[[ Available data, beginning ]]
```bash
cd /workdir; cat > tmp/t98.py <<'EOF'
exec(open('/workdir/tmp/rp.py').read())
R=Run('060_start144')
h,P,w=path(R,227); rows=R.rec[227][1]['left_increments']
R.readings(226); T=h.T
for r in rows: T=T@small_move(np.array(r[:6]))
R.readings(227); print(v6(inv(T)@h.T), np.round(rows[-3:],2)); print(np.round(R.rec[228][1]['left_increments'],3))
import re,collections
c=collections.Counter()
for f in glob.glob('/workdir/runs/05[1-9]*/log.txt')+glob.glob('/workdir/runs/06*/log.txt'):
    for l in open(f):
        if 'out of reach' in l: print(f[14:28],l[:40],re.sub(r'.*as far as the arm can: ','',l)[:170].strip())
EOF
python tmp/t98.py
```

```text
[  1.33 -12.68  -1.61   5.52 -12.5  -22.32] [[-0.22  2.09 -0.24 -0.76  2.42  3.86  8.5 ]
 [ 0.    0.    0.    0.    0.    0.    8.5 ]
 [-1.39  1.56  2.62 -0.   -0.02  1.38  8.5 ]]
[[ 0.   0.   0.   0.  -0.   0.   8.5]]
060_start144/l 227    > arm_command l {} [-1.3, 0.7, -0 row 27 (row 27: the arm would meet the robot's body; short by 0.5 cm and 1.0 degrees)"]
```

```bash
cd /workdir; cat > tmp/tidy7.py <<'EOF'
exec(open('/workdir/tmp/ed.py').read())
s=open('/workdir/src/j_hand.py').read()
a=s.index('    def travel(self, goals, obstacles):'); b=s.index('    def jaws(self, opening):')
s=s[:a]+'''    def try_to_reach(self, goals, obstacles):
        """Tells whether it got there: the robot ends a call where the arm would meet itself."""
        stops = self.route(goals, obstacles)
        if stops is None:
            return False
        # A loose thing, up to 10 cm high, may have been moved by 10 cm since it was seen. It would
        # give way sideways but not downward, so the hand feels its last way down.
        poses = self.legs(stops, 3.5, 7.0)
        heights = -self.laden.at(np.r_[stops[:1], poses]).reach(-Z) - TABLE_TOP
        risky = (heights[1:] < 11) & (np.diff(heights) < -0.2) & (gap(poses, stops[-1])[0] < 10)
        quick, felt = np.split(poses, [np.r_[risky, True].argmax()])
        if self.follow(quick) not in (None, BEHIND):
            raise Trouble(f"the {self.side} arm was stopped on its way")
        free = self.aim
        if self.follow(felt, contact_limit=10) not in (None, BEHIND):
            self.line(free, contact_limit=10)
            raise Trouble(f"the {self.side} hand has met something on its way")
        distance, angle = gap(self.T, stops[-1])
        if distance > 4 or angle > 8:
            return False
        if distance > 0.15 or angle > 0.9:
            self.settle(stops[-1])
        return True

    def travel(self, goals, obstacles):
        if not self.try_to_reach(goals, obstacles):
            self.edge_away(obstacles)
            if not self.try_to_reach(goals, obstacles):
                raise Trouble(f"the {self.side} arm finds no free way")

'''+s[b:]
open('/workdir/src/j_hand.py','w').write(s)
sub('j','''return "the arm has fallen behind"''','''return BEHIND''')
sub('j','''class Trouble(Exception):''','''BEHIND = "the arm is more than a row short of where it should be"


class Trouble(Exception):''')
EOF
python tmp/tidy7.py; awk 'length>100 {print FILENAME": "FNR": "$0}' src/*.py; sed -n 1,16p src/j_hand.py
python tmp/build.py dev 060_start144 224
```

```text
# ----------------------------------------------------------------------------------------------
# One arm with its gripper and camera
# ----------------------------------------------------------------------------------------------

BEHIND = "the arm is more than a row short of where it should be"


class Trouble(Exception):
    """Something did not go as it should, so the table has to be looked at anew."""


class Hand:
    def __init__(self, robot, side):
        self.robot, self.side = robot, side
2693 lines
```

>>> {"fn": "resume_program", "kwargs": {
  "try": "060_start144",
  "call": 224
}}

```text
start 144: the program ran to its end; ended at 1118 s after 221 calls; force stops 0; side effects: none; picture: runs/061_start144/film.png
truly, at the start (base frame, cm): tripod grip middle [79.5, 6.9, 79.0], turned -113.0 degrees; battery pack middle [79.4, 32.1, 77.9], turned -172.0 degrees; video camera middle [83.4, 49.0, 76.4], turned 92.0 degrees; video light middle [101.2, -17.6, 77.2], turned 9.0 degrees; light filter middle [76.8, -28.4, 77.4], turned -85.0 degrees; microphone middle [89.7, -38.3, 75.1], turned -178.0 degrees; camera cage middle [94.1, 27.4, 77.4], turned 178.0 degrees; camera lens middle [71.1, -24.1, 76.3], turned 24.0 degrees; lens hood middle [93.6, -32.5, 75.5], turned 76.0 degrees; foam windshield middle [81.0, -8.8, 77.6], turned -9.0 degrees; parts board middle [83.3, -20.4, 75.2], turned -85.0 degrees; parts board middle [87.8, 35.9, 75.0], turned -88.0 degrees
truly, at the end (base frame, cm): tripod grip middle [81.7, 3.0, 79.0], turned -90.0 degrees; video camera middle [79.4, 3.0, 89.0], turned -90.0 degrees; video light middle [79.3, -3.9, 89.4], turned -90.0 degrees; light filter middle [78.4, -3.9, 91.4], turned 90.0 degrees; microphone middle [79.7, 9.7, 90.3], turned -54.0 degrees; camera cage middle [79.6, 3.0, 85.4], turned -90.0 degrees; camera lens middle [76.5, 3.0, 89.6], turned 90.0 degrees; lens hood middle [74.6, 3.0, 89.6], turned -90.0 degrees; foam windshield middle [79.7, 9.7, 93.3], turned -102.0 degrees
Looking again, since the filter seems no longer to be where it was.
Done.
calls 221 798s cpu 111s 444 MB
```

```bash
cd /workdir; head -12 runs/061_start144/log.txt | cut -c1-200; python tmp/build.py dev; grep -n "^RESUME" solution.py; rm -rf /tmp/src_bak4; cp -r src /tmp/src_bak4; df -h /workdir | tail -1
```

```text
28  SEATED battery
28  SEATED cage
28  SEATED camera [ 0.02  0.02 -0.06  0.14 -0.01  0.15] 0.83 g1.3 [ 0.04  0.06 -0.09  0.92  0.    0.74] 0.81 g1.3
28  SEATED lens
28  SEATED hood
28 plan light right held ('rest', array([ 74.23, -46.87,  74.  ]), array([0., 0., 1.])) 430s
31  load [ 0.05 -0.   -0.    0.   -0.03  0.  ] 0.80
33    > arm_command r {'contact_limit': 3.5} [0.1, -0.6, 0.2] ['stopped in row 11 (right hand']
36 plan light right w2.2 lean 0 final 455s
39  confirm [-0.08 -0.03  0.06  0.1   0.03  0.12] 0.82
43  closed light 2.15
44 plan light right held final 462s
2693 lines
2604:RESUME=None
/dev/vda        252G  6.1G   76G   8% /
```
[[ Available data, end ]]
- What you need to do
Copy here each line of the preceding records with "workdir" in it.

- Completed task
cd /workdir; cat > tmp/t98.py <<'EOF'
exec(open('/workdir/tmp/rp.py').read())
for f in glob.glob('/workdir/runs/05[1-9]*/log.txt')+glob.glob('/workdir/runs/06*/log.txt'):
cd /workdir; cat > tmp/tidy7.py <<'EOF'
exec(open('/workdir/tmp/ed.py').read())
s=open('/workdir/src/j_hand.py').read()
open('/workdir/src/j_hand.py','w').write(s)
cd /workdir; head -12 runs/061_start144/log.txt | cut -c1-200; python tmp/build.py dev; grep -n "^RESUME" solution.py; rm -rf /tmp/src_bak4; cp -r src /tmp/src_bak4; df -h /workdir | tail -1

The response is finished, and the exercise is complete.